Considering the source, “Small Apartments” was never going to be much more than an opportunity for brazen irreverence, and Millis, adapting his own novel, provides Akerlund no shortage of gonzo details with which to work. Encountering so many quirks crammed under one roof is enough to drive most people crazy, so there’s a genuine sense of relief when Millis manages to explain how all of these outlandish details relate.

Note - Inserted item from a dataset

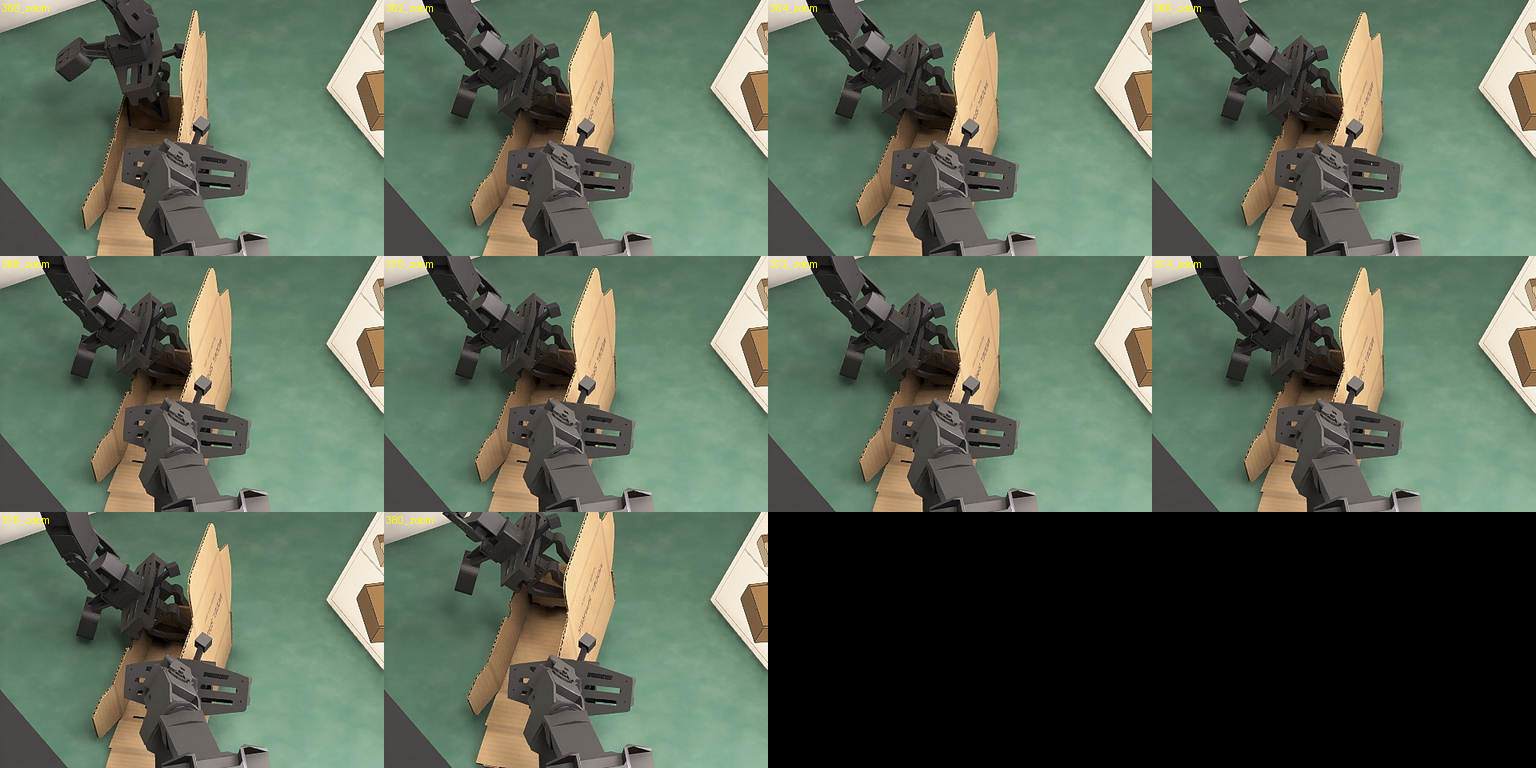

The pic’s superficial disorder aside, Akerlund demonstrates a mad sort of control over all aspects of the production, from the hyper-saturated color scheme to Knoxville’s leopard-print underpants. Even walking into the film blind, it takes only moments to recognize that it was directed by the same man who made “Spun,” with its similar appetite for all things tacky. To be sure, his sensibility is an acquired taste, like the dill pickles and Moxie soda on which its man-child main character survives.

Small Apartments

Production

A Morocco Junction Pictures, Deep Sky production in association with 1812 Prods. and Amuse Entertainment. (International sales: Silver Nitrate, Studio City, Calif.) Produced by Ash R. Shah, Timothy Wayne Peternel, David Hillary, Bonnie Timmermann. Executive producers, Ben Feingold, Bridget McMeel, John Glynn, Chris Millis. Co-producers, Jim Busfield, Paul Greer, Clive Clemenson. Directed by Jonas Akerlund. Screenplay, Chris Millis, based on his novel.

Crew

Camera (color, widescreen, HD), Par M. Ekberg; editor, Christian Larson; music, Per Gessle; production designer, Jakub Kurkoth; art director, Randy Donaldson; set decorator, Christian Corio; costume designer, B. Akerlund; sound (Dolby Digital), Gabriel Kitinski; supervising sound editors, Mattias Eklund, Per Sundstrom; re-recording mixer, Sundstrom; special effects coordinator, Ron Trost; stunt coordinator, Steven Ho; assistant director, Andrew Coffing; casting, Kim Coleman, Bonnie Timmermann. Reviewed at SXSW Film Festival (Narrative Spotlight), March 10, 2012. Running time: 97 MIN.

With

Matt Lucas, James Caan, Johnny Knoxville, Billy Crystal, Juno Temple, James Marsden, Peter Stormare, David Koechner, DJ Qualls, Rosie Perez, Amanda Plummer, Dolph Lundgren, Saffron Burrows, Rebel Wilson, Ned Bellamy, Angela Lindvall.